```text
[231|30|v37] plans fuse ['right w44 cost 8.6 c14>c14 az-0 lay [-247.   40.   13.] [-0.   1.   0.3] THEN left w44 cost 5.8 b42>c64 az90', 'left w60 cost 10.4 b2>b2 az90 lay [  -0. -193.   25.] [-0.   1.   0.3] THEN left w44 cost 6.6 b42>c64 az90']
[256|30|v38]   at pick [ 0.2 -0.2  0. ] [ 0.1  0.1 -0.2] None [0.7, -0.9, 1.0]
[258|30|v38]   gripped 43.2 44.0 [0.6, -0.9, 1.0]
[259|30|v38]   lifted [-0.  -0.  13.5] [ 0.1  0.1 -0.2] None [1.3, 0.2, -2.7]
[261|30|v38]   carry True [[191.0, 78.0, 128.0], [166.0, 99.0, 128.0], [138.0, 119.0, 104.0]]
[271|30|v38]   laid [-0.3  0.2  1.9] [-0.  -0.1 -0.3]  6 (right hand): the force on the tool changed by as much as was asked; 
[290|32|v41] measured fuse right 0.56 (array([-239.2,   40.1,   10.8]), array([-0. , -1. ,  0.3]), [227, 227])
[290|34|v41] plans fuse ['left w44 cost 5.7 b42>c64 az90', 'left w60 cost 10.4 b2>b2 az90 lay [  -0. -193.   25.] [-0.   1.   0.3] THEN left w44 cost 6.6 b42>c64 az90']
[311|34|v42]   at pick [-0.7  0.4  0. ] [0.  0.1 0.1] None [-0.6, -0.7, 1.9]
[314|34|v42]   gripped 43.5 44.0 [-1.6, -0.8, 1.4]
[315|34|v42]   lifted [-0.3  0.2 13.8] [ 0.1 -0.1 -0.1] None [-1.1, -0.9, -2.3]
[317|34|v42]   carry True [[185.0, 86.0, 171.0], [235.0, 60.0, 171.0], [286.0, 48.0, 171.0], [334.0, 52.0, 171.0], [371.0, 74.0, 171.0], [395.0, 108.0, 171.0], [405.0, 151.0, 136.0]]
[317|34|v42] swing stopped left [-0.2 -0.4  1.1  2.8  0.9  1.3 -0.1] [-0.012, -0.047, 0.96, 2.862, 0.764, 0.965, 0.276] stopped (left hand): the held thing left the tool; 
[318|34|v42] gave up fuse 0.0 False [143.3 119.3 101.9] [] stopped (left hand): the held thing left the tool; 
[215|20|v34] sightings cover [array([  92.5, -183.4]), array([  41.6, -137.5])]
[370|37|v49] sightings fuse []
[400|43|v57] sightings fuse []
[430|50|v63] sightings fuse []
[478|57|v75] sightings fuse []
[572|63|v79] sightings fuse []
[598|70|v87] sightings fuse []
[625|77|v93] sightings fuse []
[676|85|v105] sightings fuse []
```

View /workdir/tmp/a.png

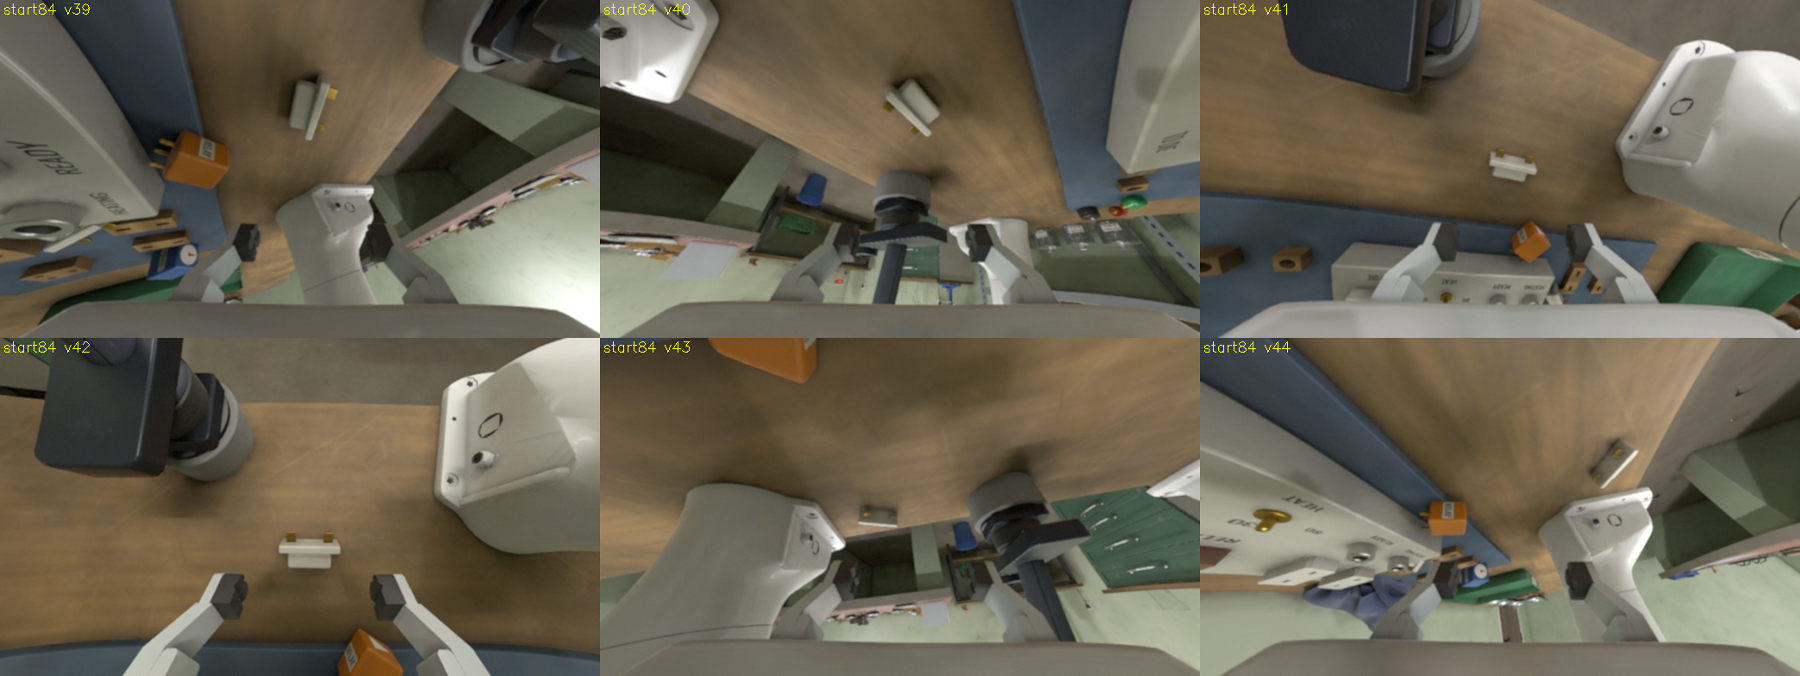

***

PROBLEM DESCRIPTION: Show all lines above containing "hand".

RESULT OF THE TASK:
[271|30|v38]   laid [-0.3  0.2  1.9] [-0.  -0.1 -0.3]  6 (right hand): the force on the tool changed by as much as was asked; 
[317|34|v42] swing stopped left [-0.2 -0.4  1.1  2.8  0.9  1.3 -0.1] [-0.012, -0.047, 0.96, 2.862, 0.764, 0.965, 0.276] stopped (left hand): the held thing left the tool; 
[318|34|v42] gave up fuse 0.0 False [143.3 119.3 101.9] [] stopped (left hand): the held thing left the tool; 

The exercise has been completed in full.